Malam itu, Asep dan Asih sekali lagi menghitung jumlah tabungan mereka.
Uang yang mereka simpan untuk berhaji itu kini berjumlah Rp. 50.830.000.
Sementara biaya haji pada saat itu berkisar kurang lebih Rp 27 juta per
orang, belum lagi biaya bimbingan haji yang harus mereka ikuti, ditambah
dengan uang jajan tambahan untuk membeli oleh-oleh. Mereka menghitung,
kurang lebih mereka memerlukan dana berkisar Rp 10 juta.
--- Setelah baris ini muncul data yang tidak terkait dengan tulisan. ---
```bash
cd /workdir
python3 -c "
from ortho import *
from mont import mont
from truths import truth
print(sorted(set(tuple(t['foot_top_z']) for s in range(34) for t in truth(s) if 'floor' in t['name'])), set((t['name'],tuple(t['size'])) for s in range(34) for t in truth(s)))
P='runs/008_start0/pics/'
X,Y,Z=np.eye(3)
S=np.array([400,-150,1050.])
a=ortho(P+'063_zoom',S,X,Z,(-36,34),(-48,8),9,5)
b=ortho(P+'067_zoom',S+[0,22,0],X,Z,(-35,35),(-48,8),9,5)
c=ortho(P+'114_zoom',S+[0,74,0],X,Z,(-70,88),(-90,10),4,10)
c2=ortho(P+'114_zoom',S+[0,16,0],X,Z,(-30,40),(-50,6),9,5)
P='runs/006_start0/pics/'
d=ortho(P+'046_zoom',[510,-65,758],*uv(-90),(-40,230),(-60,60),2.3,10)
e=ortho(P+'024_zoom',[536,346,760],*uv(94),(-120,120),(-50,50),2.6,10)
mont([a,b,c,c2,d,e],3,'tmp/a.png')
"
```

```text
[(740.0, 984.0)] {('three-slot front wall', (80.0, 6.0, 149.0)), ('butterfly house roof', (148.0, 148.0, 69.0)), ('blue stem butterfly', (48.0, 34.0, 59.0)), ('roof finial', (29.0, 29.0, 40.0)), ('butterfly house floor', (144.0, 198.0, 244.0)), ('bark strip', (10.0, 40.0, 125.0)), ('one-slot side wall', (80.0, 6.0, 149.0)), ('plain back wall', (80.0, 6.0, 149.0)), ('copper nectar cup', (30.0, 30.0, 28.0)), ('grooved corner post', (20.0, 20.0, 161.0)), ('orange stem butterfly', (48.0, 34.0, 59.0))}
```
Setiap malam berlalu, Asep dan Asih selalu menghitung peruntungan jualan
mereka, dan sebagiannya mereka sisihkan untuk mewujudkan cita-cita berhaji.
Suatu pagi, Asep mendengar kabar bahwa kawan karibnya dalam berjamaah
shalat di Masjid As Shabirin jatuh sakit secara mendadak dan kini dirawat
di RS. Dr. Hasan Sadikin.

Setelah divisum oleh dokter rupanya penyakit yang diderita tetangga
sekaligus kawan karibnya itu adalah penyakit tumor tulang. Sebuah penyakit
yang jarang terjadi pada masyarakat Indonesia.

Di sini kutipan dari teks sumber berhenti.